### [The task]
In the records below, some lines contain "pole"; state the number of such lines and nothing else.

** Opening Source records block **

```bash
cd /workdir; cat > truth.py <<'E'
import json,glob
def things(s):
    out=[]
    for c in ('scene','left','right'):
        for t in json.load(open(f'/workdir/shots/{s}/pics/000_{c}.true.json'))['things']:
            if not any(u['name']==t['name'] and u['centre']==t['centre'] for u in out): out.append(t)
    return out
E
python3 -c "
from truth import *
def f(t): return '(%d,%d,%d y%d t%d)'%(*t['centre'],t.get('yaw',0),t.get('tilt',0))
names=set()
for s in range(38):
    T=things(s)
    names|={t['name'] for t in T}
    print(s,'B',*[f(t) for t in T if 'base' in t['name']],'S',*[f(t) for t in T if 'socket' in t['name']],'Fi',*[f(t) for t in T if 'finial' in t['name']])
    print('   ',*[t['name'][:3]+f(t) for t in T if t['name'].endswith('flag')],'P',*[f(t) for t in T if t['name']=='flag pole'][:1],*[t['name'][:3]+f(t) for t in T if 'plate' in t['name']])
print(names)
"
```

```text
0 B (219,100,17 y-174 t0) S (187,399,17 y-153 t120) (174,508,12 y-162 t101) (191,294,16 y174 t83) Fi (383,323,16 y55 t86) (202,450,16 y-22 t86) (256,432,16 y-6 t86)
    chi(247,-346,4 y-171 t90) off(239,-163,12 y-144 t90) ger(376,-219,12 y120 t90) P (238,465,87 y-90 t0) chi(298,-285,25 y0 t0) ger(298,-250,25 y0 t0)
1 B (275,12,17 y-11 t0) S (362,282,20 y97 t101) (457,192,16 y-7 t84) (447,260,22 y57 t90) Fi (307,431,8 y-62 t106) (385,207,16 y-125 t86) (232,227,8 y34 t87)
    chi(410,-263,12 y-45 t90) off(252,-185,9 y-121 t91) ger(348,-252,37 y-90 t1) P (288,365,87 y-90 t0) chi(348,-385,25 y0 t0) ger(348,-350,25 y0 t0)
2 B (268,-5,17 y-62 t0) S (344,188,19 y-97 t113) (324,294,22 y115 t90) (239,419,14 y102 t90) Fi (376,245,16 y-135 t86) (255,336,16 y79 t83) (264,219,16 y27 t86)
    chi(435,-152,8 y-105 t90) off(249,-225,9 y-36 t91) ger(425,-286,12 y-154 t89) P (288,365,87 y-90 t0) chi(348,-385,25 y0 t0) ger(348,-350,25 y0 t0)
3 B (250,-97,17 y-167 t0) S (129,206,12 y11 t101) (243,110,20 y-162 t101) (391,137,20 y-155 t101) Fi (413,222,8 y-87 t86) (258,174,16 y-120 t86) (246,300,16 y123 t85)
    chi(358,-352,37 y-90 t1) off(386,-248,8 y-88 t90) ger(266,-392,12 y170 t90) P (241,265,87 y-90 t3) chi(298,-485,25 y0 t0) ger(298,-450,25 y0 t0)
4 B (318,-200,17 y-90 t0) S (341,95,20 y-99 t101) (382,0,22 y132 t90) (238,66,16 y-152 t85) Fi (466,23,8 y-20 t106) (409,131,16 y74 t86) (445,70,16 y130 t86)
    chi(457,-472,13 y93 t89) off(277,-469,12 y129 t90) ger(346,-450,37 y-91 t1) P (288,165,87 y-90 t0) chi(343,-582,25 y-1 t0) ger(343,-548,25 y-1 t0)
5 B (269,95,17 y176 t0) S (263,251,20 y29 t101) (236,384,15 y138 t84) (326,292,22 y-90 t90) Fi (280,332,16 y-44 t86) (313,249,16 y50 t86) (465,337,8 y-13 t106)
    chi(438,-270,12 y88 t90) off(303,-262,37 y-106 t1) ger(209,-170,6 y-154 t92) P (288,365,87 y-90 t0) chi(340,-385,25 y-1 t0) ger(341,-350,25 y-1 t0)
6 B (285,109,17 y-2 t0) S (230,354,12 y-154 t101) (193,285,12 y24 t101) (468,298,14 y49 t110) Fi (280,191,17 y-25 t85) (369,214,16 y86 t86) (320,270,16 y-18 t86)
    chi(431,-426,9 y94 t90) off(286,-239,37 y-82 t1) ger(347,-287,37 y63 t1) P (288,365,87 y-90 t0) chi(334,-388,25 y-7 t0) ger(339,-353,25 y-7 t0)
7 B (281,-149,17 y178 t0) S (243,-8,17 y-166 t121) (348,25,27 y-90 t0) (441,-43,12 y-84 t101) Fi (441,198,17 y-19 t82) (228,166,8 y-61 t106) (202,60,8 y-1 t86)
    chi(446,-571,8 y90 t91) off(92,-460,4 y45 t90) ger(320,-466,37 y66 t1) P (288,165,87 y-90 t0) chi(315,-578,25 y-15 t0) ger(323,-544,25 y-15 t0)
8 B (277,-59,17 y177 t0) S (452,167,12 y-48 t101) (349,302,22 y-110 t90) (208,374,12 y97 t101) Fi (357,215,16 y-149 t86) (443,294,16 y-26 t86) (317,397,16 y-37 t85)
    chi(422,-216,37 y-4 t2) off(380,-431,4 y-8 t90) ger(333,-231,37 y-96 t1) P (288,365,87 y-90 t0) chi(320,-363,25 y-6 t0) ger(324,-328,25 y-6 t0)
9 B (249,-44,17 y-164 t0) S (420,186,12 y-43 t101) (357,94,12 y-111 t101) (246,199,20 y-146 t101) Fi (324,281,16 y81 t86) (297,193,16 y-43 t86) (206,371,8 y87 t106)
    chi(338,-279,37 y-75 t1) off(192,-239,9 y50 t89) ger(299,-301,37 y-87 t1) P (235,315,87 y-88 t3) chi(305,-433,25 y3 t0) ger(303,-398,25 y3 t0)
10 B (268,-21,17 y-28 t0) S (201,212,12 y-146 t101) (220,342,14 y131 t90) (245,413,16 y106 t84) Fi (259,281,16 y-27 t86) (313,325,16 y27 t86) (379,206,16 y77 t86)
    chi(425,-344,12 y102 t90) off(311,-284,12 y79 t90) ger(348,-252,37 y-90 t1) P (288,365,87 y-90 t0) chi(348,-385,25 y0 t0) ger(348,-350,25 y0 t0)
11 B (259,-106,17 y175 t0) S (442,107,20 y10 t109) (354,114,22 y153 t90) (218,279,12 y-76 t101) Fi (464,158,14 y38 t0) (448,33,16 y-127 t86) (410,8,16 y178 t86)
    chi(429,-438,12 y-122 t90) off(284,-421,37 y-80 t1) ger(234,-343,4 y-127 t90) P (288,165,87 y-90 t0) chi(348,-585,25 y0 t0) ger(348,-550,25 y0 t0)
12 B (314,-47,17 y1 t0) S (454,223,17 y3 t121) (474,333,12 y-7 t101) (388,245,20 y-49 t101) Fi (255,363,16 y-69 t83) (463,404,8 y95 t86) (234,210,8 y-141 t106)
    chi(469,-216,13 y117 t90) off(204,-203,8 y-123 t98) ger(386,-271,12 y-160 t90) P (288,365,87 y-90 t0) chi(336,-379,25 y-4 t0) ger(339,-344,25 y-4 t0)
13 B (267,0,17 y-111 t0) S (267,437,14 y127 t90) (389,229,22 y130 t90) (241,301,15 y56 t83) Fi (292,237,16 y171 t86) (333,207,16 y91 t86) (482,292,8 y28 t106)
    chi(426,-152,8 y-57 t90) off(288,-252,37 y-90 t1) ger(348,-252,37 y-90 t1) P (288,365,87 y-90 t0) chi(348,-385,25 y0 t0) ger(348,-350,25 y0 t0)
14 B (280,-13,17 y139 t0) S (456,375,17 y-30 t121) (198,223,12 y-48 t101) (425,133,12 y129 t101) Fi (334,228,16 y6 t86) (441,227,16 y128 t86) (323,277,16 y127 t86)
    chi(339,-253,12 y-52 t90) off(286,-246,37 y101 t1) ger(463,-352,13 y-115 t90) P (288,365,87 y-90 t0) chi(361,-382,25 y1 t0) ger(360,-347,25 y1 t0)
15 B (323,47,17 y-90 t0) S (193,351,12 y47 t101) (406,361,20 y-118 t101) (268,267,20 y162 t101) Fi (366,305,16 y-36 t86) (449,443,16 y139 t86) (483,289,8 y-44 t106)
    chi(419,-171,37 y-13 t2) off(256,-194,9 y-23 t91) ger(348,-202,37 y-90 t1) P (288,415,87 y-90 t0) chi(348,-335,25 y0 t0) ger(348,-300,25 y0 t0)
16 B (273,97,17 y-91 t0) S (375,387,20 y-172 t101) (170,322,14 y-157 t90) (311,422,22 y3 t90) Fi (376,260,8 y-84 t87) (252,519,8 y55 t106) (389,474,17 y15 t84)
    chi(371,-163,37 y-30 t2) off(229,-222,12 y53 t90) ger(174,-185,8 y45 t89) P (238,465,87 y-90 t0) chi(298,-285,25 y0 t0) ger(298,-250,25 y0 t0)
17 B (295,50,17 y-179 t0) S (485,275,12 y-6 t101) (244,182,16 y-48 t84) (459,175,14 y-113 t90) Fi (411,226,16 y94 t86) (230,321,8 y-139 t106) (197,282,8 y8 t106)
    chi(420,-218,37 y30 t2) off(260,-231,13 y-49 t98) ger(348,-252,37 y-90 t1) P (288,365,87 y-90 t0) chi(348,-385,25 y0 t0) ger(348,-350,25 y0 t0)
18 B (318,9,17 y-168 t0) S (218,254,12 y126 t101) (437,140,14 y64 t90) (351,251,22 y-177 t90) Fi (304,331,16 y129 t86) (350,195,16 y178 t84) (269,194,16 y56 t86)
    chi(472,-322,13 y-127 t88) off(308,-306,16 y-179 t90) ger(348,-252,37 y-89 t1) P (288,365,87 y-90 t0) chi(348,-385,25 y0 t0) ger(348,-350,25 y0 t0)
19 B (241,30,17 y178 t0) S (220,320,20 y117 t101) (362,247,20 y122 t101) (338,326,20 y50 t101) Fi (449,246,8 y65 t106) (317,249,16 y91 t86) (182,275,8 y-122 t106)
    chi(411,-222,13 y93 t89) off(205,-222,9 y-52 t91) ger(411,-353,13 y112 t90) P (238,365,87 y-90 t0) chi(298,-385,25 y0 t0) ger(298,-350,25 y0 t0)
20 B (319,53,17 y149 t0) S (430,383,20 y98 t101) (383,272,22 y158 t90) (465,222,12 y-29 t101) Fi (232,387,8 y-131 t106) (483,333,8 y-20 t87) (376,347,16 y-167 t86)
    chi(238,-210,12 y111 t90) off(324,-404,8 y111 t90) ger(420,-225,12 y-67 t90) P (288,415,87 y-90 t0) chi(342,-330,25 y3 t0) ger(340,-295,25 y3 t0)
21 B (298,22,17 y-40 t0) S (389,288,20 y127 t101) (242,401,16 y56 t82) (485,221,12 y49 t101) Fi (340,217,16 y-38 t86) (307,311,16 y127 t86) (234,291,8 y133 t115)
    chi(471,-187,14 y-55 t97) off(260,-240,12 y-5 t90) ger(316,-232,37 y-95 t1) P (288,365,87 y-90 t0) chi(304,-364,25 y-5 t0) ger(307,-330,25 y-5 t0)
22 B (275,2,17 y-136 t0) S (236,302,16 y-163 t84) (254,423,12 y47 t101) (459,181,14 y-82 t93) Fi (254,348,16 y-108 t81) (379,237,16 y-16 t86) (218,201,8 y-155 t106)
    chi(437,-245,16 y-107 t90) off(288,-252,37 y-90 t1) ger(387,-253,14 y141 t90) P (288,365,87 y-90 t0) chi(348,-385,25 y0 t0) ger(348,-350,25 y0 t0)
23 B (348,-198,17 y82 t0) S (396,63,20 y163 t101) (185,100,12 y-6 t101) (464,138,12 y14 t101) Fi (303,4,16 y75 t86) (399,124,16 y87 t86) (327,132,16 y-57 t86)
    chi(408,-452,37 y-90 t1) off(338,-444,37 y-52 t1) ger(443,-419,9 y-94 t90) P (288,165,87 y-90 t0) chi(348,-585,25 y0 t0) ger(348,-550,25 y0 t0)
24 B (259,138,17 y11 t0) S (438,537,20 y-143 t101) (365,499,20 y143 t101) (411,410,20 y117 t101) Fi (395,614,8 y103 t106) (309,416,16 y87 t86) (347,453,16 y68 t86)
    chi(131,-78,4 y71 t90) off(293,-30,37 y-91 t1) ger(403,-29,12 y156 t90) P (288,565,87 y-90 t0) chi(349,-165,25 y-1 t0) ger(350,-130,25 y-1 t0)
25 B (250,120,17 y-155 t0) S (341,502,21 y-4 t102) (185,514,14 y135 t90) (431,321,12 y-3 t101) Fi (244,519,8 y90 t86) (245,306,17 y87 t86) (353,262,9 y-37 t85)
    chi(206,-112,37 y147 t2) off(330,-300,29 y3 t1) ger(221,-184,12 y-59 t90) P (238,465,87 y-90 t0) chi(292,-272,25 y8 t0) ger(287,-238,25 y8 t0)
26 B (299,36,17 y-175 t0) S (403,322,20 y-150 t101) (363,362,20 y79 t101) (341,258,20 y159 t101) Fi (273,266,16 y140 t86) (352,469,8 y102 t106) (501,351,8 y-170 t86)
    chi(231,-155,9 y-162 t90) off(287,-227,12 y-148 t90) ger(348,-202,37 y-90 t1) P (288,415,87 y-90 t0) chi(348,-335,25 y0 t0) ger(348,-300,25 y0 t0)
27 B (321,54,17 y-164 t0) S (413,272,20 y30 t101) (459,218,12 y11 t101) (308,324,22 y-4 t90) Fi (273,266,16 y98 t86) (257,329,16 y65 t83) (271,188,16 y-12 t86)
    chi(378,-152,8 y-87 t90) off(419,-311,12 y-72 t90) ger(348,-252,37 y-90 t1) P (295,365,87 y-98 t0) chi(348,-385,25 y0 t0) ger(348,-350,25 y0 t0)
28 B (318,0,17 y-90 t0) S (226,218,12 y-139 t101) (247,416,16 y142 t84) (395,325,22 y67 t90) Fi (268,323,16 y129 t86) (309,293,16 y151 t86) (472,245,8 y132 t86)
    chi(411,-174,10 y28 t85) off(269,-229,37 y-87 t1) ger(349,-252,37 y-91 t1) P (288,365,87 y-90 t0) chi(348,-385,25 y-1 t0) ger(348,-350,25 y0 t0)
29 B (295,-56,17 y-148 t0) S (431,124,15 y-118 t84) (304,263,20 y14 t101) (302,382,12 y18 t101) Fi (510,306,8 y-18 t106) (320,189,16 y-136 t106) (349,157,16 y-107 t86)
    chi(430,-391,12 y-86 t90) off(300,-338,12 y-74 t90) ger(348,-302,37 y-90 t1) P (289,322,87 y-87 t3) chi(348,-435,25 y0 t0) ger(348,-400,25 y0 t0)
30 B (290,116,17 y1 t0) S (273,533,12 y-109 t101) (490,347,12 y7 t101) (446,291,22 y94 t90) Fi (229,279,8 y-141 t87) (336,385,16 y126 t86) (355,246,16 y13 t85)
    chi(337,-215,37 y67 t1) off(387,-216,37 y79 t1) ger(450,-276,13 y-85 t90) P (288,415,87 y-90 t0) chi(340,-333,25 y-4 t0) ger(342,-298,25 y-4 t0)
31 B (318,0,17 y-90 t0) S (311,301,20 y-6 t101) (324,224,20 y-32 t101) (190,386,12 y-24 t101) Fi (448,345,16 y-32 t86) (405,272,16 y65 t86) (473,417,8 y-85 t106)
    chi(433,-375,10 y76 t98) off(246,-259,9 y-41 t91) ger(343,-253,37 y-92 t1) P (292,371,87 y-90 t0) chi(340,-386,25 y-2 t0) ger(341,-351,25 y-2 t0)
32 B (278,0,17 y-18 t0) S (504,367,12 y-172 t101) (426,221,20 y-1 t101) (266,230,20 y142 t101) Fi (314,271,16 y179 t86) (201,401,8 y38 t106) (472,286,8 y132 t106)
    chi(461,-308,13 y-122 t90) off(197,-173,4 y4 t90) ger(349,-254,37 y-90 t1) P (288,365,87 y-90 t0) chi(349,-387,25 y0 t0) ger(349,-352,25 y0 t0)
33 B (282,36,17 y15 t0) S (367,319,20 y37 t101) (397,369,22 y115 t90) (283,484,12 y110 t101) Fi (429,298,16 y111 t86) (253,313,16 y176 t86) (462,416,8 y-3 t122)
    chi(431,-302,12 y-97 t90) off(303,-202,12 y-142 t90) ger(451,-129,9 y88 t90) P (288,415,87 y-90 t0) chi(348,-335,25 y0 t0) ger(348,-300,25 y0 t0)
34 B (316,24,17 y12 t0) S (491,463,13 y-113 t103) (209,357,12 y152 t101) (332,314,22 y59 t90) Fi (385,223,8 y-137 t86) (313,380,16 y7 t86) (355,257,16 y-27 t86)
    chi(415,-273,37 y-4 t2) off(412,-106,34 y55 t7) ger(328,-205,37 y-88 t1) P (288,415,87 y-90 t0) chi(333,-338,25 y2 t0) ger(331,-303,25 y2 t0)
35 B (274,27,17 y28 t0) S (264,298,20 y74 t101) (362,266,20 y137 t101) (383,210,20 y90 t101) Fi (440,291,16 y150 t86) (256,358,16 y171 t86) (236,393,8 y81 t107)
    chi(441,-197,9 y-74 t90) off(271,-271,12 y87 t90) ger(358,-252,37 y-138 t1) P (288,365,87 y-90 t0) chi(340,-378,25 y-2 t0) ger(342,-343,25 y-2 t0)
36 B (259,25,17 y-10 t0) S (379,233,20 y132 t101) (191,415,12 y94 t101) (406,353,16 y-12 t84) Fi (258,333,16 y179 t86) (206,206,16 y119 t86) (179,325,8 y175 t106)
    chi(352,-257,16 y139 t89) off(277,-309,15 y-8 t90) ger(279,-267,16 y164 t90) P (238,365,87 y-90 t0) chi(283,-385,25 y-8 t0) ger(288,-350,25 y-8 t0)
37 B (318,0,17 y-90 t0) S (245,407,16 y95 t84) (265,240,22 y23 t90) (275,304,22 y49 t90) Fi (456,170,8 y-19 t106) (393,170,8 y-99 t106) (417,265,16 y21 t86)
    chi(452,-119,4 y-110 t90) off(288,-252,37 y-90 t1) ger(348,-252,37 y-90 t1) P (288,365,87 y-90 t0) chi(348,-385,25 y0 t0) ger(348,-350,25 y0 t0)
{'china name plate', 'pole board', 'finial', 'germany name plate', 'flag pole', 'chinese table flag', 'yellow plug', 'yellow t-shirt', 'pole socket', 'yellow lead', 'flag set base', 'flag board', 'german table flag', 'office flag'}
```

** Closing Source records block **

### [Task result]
2